Question

A satellite moves eastwards very near the surface of the earth in an equatorial plane with speed $({v_0})$ . Another satellite moves at the same height with the same speed in the equatorial plane but westwards. If $R = $ radius of the earth and $\omega $ be its angular speed of the earth about its own axis. Then find the approximate difference in the two-time period as observed on the earth.
A. $\dfrac{{4\pi \omega {R^2}}}{{{v_0}^2 + {R^2}{\omega ^2}}}$
B. $\dfrac{{2\pi \omega {R^2}}}{{{v_0}^2 - {R^2}{\omega ^2}}}$
C. $\dfrac{{4\pi \omega {R^2}}}{{{v_0}^2 - {R^2}{\omega ^2}}}$
D. $\dfrac{{2\pi \omega {R^2}}}{{{v_0}^2 + {R^2}{\omega ^2}}}$

Answer 1

Hint: In this case, when a problem is based on Gravitation, we know that relative velocity in two different directions will play a significant role in finding out the relative time period hence, the relative velocity of satellites with respect to earth must be evaluated in both east and west direction first in order to get an accurate solution.

Formula used:
The expression of velocity of earth from east to west is,
${v_{eastwards}} = R\omega $
where $R = $ radius of the earth
$\omega = $ angular speed of the earth

Complete step by step solution:
As we know that the Earth moves in a direction from east to west therefore the velocity of the earth will be: -
${v_{eastwards}} = R\omega $
We know the Velocity of the satellite moving eastwards with respect to earth will be: -
${v_{satellite}} = {v_0} - R\omega $......(eastwards)
And, Velocity of the satellite moving westwards with respect to earth will be: -
${v_{satellite}} = {v_0} + R\omega $.....(westwards)

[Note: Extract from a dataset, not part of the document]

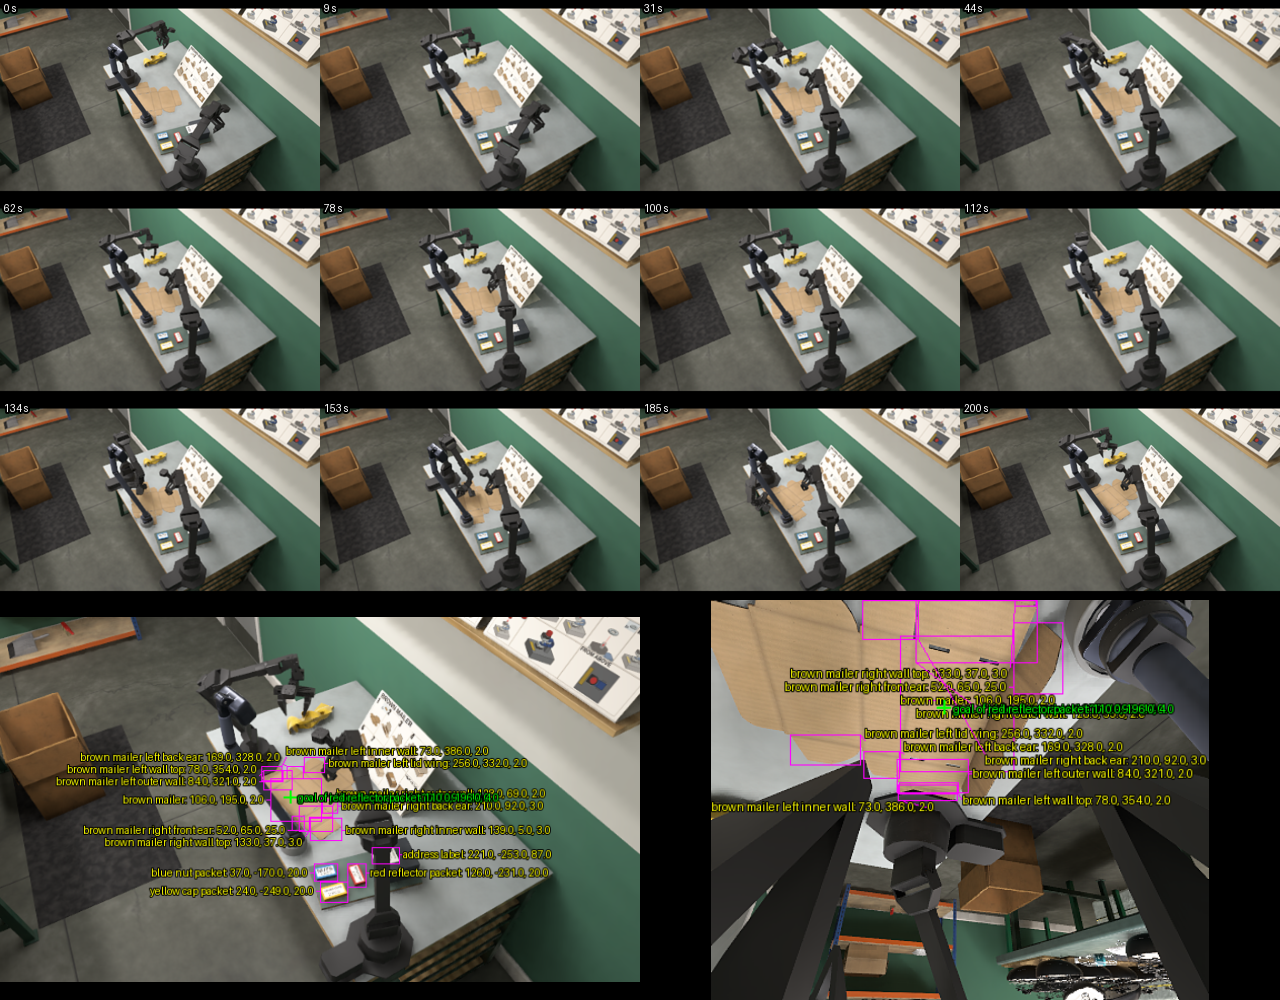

Now, the Time period in an eastward direction,
${T_{east}} = \dfrac{{2\pi R}}{{{v_0} - R\omega }}$
Time period in westward direction,
${T_{west}} = \dfrac{{2\pi R}}{{{v_0} + R\omega }}$
Therefore, the approximate difference in two-time period i.e., $\Delta T$ can be calculated as: -
$\Delta T = {T_{east}} - {T_{west}} = \dfrac{{2\pi R}}{{{v_0} - R\omega }} - \dfrac{{2\pi R}}{{{v_0} + R\omega }}$

Taking $2\pi R$ common, we get
$\Delta T = 2\pi R\left( {\dfrac{{{v_0} + R\omega - ({v_0} - R\omega )}}{{({v_0} - R\omega )({v_0} + R\omega )}}} \right) \\ $
$\Rightarrow \Delta T = 2\pi R\left( {\dfrac{{2R\omega }}{{{v_0}^2 - {R^2}{\omega ^2}}}} \right) \\
\therefore \Delta T = \dfrac{{4\pi \omega {R^2}}}{{{v_0}^2 - {R^2}{\omega ^2}}}$
Thus, the approximate difference in the two-time period as observed on the earth is $\dfrac{{4\pi \omega {R^2}}}{{{v_0}^2 - {R^2}{\omega ^2}}}$.

Hence, the correct option is C.

Note: Since this is a problem related to Binding Energy and Satellites in the gravitation concept hence, given conditions must be analyzed carefully and quantities that are required to calculate the difference in the time period, must be identified on a prior basis as it gives a better understanding of the problem.